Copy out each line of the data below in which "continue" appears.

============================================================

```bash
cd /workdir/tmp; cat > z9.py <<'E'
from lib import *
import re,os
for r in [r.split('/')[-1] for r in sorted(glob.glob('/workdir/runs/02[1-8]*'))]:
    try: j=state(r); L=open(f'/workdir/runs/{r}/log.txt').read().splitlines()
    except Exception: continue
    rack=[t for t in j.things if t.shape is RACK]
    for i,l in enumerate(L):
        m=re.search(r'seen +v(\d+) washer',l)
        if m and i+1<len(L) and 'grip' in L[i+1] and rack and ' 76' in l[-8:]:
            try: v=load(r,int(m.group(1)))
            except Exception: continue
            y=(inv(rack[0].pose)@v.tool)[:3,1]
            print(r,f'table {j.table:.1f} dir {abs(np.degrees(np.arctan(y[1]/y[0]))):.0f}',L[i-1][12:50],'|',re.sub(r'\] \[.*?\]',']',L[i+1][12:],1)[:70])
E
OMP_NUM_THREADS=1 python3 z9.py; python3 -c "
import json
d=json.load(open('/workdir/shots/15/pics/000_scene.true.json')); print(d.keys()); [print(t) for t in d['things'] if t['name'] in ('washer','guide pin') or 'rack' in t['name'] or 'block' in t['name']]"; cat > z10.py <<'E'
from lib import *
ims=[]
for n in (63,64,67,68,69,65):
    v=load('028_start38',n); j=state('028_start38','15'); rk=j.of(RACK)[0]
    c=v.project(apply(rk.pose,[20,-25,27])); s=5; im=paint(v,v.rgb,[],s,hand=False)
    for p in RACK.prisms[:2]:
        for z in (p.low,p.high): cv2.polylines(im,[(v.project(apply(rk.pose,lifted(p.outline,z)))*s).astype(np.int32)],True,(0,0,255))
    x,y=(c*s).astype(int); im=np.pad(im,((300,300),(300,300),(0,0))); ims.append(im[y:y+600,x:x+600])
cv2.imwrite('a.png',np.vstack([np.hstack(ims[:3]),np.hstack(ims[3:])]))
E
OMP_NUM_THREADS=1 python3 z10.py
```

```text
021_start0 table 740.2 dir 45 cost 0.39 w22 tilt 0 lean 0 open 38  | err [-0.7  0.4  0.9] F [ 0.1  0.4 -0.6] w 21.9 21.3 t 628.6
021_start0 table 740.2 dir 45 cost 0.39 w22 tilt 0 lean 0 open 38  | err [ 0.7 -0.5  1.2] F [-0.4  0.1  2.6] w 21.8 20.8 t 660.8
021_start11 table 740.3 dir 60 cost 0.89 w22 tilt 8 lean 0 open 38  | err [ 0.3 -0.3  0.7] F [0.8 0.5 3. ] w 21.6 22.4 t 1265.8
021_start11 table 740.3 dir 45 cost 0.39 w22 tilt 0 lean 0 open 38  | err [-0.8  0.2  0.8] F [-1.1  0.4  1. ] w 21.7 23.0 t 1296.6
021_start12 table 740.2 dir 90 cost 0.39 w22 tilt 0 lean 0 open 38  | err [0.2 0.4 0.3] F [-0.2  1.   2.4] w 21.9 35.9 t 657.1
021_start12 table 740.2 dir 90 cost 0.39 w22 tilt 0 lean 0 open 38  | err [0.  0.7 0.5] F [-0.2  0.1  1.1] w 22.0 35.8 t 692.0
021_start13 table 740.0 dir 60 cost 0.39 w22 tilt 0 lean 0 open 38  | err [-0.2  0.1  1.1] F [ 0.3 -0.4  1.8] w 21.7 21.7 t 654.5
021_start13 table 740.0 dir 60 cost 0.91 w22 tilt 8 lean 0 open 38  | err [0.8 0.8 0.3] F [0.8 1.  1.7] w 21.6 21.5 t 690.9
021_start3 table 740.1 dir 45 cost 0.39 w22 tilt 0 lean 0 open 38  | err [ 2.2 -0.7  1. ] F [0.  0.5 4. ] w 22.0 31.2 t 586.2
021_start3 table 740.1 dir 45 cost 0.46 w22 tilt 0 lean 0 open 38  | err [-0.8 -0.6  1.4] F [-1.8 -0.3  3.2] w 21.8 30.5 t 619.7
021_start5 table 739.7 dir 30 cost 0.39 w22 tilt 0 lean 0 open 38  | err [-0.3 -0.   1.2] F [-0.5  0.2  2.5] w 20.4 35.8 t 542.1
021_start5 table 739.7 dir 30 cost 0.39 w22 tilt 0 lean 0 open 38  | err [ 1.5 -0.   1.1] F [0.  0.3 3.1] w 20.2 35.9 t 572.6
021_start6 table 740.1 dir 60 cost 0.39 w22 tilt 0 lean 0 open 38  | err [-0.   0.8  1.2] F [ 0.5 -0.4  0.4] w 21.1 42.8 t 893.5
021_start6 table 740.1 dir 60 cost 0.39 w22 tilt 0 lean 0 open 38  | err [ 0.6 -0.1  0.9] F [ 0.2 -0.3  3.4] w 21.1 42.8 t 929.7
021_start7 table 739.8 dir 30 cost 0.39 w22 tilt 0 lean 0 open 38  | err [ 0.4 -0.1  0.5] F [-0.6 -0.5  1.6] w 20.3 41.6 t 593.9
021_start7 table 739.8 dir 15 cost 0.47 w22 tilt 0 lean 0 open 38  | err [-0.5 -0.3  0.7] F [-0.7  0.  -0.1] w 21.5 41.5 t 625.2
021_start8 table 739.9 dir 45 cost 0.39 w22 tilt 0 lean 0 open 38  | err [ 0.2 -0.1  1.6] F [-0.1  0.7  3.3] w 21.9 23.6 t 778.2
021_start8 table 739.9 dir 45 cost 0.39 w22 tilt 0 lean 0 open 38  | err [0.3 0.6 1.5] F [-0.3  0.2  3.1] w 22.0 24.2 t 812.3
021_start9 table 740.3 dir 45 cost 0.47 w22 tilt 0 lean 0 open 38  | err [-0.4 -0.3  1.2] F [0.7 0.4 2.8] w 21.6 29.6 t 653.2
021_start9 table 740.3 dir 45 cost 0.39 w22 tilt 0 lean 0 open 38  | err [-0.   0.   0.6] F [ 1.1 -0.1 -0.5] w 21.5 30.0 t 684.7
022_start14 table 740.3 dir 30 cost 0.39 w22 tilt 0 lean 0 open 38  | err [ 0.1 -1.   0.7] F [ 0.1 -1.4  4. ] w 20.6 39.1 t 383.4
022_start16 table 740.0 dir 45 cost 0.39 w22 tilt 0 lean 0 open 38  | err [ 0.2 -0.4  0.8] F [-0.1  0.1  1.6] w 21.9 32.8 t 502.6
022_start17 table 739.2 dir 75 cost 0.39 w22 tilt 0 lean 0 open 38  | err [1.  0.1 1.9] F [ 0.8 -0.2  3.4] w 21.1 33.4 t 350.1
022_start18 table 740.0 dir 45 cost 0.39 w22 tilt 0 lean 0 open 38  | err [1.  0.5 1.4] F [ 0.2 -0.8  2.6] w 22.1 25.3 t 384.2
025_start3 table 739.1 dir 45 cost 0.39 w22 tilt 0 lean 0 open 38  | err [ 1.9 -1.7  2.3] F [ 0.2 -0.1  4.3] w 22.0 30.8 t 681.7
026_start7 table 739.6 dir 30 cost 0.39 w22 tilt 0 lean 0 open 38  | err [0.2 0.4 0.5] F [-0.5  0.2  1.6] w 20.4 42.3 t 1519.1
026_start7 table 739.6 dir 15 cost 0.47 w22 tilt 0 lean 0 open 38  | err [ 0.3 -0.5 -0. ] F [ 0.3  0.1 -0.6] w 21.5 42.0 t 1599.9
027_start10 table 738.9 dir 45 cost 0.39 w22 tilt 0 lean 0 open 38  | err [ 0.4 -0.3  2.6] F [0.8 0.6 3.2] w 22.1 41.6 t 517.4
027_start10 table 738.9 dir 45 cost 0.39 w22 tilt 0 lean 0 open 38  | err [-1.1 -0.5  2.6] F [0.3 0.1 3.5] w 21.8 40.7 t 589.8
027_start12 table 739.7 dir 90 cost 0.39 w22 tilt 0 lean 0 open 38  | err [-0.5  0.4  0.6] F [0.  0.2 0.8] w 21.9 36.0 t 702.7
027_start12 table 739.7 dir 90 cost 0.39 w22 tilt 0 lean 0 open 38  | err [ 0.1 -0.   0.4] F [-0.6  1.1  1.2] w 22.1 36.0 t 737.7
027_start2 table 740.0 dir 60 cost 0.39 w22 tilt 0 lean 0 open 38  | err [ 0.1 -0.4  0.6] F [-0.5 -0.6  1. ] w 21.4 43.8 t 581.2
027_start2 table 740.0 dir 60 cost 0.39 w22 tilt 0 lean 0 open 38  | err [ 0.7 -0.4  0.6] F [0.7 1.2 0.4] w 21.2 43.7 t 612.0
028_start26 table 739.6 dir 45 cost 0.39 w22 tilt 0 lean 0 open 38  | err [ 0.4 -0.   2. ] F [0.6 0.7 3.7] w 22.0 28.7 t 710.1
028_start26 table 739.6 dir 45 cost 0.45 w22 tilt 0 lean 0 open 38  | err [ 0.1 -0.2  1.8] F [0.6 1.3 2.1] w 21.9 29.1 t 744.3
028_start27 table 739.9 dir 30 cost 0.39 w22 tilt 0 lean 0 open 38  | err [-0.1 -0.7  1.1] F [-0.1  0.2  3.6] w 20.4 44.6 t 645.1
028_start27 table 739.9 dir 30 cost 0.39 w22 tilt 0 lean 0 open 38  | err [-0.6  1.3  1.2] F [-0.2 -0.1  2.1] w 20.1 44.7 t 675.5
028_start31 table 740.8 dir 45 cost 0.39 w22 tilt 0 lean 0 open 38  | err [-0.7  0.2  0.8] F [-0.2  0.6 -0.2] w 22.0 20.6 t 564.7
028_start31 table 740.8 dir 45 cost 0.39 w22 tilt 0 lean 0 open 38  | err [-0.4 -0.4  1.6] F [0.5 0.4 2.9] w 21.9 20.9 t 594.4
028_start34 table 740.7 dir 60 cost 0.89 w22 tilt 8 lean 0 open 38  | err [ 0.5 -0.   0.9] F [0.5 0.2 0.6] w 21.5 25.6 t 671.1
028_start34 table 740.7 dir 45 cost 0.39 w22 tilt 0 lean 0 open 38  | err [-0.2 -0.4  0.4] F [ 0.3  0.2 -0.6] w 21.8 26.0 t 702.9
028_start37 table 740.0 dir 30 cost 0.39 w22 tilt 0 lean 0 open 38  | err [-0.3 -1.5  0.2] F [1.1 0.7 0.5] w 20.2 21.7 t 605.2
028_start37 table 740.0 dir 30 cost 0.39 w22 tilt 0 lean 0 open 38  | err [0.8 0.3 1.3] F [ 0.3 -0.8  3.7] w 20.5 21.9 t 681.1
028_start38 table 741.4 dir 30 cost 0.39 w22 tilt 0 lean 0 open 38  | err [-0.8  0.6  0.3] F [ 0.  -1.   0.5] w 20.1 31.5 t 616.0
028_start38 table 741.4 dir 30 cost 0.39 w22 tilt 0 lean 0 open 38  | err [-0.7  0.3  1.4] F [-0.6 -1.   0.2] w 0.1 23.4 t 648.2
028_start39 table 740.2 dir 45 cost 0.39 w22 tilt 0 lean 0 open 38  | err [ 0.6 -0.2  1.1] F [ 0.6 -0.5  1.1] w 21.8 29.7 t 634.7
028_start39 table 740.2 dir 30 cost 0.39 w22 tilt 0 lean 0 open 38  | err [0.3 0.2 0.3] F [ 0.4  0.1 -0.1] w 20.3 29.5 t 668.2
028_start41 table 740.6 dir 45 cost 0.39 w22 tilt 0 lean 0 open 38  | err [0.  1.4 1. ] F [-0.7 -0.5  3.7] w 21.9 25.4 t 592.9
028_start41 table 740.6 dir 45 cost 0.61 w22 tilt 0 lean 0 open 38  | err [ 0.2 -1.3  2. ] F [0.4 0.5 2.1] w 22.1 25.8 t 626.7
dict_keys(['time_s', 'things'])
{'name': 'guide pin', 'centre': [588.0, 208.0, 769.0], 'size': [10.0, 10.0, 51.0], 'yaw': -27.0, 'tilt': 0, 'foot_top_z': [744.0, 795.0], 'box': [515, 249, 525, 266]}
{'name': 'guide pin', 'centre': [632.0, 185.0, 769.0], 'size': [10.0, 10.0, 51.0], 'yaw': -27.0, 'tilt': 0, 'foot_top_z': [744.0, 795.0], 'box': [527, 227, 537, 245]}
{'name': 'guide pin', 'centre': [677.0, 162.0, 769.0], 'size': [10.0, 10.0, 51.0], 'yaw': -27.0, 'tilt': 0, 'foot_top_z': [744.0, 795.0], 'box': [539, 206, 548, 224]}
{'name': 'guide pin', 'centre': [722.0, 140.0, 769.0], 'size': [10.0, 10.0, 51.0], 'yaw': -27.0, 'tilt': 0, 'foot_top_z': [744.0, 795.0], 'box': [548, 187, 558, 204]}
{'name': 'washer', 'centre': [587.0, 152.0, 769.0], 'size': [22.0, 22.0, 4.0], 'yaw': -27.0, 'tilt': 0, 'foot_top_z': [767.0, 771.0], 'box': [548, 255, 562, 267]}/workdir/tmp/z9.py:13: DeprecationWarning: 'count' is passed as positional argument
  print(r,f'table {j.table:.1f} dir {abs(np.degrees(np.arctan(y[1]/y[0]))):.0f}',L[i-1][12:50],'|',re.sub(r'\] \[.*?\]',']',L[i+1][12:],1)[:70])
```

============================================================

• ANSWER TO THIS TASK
    except Exception: continue
            except Exception: continue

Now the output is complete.